Apr 19, 2013

Graphic Novel Review

Books are where it's at, especially books with pictures! Here are some good ones to check out. Remember, art is not created in a vacuum. Read every day! Graphic novels, books, blogs...all of these sources help your development as an artist and a person. Note: more books will be added to this post in the very near future.

This is a great anthology of the lifetime work of Charles Schultz, who, obviously, is famous for Peanuts, arguably the most popular and widely distributed comic strip in history. This book traces the history of Schultz' work, from his sketches made when he was drafted into the military, his first comic strip called L'il Folks, which would evolve into Peanuts, featuring Charlie Brown, Linus, Lucy, Snoopy, Schroeder, Violet and Sherman.

The characters were very different when Schultz began drawing them, with larger heads, giving them a more babyish look, and with different personalities than the ones we are familiar with now. Lucy was originally a zombie-eyed tot who was good at sports and taken care of by Charlie Brown, and Snoopy didn't have any thoughts or the rich fantasy life he eventually discovered. 

Here's a look at what the early Peanuts strip looked liked, from the 1950s:

One hallmark of Peanuts was the lack of any adults in the strip. All the stories were told from the height of the characters, leaving the adults, even the teachers, unseen. Below is a very rare example of adults appearing in a Peanuts strip. Schultz discarded the idea of adults in the strip immediately.

Peanuts - The Art of Charles Schultz is chock-full of interesting photographs, scans of early strips and trivia. We learn who the woman was who was the inspiration for the red-haired girl, Schultz' thoughts about his creations, and how his strips have affected popular culture. It took years before Peanuts began to be popular with the American public.

Peanuts has never been a hilarious, knee-slapping kind of comic strip; the gags were always subtle and low key, and read today, they seem flat and devoid of the sharp humor that we are surrounded with today. The humor in the 50s was much less in-your-face than today's humor (contrast Peanuts with Calvin and Hobbes). I've never laughed out loud when reading Peanuts. The strips were entertaining, but devoid of hilarity.

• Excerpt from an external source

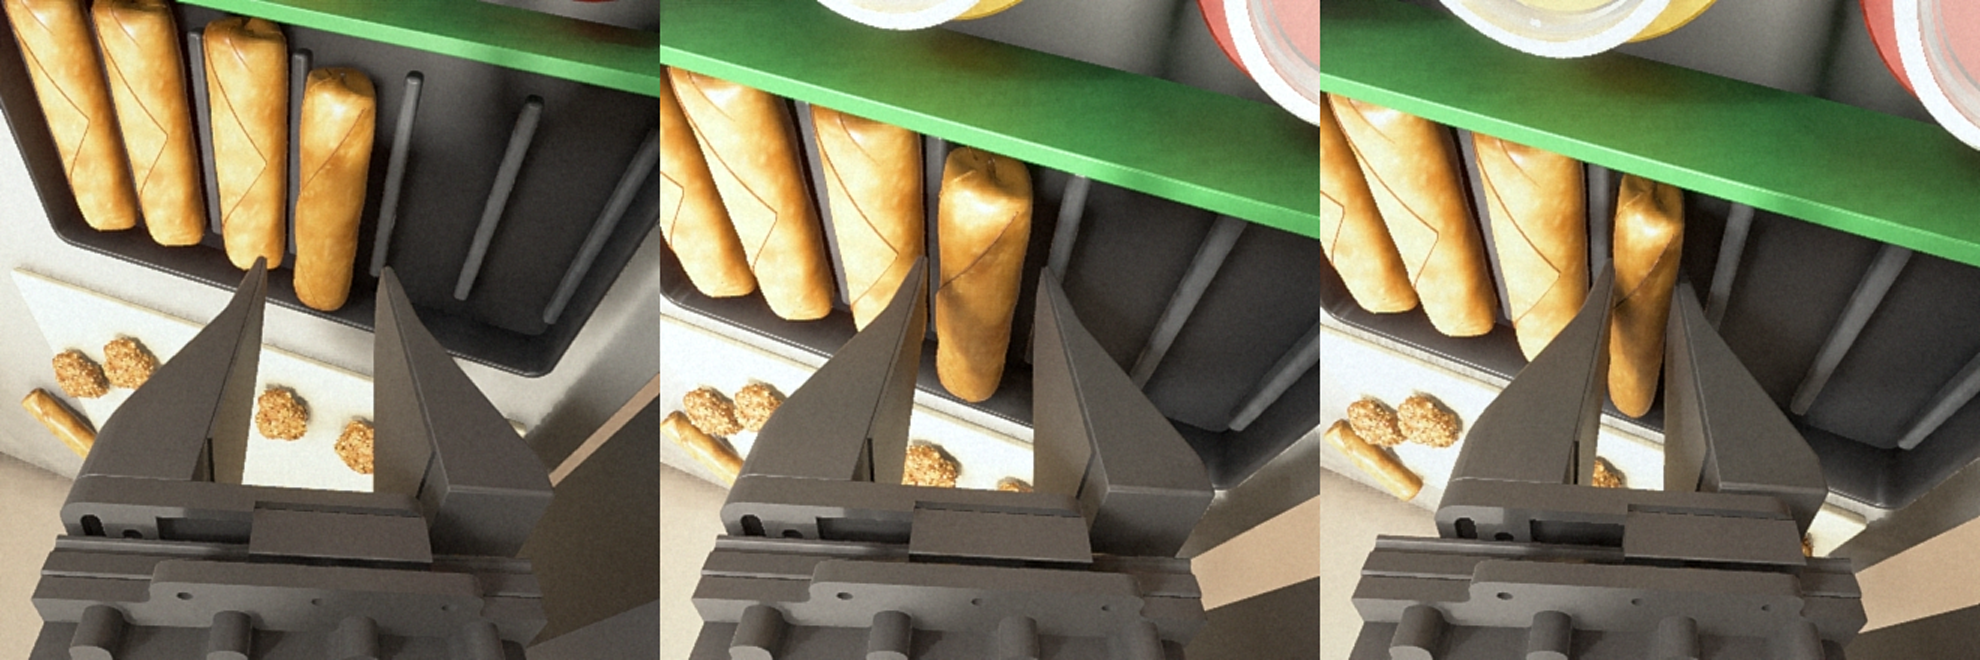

There is no denying the immense cultural impact of Peanuts, however; its characters have been used to shill everything from cars, to snack cakes, to cereal to life insurance, a practice that Schultz did not object to, seeing the strip as a way to sell more papers. The relentless use of Peanuts characters has indeed cheapened the strip, and sapped it of its creative impact, turning the characters into marketing tools. Besides marketing, there were Peanuts merchandise galore: toys, games, licensed comic books, school supplies, stuffed animals, appliances, calendars, greeting cards, housewares, clothing, even telephones and pencil sharpeners. If there was a way to profit from Peanuts, it has been done.

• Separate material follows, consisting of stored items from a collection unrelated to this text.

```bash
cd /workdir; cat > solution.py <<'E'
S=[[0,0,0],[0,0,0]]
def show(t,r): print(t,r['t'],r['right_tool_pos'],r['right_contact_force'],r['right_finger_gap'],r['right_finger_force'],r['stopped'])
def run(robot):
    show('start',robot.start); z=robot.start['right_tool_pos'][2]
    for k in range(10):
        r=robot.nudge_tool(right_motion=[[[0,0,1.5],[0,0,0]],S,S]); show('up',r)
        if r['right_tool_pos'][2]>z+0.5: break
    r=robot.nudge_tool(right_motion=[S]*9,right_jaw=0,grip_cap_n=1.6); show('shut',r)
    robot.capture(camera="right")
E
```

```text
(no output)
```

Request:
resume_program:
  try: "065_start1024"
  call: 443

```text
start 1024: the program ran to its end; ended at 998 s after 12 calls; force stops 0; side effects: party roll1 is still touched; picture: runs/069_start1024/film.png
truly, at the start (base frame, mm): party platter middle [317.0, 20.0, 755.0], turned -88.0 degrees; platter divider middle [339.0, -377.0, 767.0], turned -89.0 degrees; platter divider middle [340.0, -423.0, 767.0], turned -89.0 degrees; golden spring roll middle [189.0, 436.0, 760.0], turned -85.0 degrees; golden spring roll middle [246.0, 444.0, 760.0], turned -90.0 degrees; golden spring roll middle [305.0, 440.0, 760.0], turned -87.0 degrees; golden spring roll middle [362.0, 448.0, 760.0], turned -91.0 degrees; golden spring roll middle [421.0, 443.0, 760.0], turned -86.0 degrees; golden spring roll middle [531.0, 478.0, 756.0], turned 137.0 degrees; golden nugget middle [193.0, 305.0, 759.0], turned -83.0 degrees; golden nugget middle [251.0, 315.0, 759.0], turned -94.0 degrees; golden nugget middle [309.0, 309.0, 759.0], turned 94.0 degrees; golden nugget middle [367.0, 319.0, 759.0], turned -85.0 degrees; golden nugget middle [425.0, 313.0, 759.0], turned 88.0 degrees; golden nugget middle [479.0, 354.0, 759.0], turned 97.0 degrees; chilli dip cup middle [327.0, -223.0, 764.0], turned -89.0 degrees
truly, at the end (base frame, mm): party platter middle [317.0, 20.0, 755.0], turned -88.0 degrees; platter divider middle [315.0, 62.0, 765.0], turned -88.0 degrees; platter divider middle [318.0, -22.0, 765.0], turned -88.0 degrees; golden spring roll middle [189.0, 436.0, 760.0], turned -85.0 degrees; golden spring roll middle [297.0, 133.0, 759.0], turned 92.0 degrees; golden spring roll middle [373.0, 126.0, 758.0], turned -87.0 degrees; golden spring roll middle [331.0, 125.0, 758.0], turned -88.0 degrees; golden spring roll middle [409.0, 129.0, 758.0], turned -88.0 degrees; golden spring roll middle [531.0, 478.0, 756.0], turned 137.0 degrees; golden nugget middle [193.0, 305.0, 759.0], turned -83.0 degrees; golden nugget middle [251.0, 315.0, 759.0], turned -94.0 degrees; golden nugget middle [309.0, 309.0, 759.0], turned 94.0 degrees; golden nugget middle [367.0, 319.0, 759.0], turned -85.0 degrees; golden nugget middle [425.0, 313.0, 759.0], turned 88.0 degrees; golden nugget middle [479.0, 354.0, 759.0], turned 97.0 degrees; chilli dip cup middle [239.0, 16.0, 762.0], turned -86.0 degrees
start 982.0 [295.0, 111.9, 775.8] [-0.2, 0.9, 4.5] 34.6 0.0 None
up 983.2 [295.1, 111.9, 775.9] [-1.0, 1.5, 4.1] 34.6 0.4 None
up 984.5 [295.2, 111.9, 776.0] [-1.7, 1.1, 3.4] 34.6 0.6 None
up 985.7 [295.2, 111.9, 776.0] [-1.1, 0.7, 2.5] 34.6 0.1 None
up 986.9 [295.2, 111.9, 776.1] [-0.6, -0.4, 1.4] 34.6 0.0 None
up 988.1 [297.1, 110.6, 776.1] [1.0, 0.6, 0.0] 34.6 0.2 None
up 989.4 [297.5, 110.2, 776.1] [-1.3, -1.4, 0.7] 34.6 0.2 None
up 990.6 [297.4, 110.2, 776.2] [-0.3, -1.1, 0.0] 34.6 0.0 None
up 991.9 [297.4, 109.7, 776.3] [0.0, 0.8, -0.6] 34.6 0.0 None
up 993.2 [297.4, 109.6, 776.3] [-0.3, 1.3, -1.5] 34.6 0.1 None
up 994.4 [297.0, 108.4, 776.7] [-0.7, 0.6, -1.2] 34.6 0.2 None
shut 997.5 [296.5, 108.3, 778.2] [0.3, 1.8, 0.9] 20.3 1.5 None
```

Below are some examples of early Peanuts advertising:

Peanuts remains a icon of a particular era, and reading Peanuts today is an act of nostalgia, a revisiting a genre of comics from an earlier, more innocent age. Perhaps that is what gives Peanuts its enduring charm.

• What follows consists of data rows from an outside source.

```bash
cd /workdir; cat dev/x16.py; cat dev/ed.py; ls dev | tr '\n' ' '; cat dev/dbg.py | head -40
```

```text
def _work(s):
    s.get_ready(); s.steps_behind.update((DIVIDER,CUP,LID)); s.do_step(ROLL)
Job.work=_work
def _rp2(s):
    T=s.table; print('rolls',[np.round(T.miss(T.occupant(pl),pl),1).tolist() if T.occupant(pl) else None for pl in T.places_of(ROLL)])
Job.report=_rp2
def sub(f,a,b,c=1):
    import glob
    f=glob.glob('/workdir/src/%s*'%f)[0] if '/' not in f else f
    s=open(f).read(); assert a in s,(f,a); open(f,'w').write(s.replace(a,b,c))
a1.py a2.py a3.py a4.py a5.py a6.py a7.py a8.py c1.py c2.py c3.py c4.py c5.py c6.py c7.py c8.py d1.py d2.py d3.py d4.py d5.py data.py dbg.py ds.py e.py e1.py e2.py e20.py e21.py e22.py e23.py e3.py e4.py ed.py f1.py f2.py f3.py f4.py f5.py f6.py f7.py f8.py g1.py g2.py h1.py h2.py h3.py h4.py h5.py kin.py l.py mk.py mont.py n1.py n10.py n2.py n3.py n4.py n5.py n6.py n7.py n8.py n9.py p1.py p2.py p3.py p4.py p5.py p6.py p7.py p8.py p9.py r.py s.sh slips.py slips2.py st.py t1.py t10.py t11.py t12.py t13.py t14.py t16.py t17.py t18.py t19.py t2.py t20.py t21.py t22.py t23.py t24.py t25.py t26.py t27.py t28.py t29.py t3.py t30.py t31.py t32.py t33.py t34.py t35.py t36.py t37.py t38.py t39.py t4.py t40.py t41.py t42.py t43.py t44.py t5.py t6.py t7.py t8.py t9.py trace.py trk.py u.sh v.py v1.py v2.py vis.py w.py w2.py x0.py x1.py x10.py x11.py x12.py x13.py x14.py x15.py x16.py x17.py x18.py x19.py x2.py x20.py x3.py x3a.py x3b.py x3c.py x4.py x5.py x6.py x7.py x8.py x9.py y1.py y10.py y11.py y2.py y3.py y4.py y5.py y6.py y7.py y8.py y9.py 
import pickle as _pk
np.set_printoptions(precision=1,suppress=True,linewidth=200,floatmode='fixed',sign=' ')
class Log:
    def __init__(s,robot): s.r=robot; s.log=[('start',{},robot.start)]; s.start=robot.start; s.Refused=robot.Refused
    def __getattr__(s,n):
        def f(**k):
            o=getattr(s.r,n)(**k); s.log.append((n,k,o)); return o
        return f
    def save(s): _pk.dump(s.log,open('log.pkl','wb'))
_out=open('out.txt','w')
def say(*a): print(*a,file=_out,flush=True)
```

This is great stuff, and unbelievably  these fantastic sketches, over five thousand of them, were sitting in a shed, neglected and exposed to rodents, moisture and even rusty paperclips. 

Cartoonist and editor James Sturm discovered this amazing cache from Wortman's son, and set about rescuing and publishing these amazing sketches.

Wortman was an artist who created over nine thousand drawings for the publication  Metropolitan Movies, as well as for other magazines such as The Saturday Evening Post, Life, and The New Yorker. 

These sketches capture New York in the 1930s and 1940s with a captivating flair, style and authenticity. The little details in each drawing, such as the signs, prices and buildings, offer a glimpse of what New York was like back then. 

Worthman took many pictures from which he created these illustrations; some of them are included in the back of this book.

You could do a lot worse than to have this incredible collection on your bookshelf as an inspiration in charcoal sketching. This is some of the best I've seen.

This omnibus by Raicht, Smith and Wilson is a dark fantasy tale about the Boogeyman and the dark closet. During Word War 2, a little boy sleeps in bed, until he is awakened by the Boogeyman, who snatches him and takes him to his dark realm in the depths of the boy's closet, a land of dark dreams and nightmares.

The little boy's toys join together to do the unthinkable: enter the closet and confront the Boogeyman's forces in order to get the boy back unharmed. This is a grim tale, a nightmarish version of Toy Story in which bad things happen. The art is dark and sepia-toned, appropriate for the surreal story line. 

This one may keep you awake at night.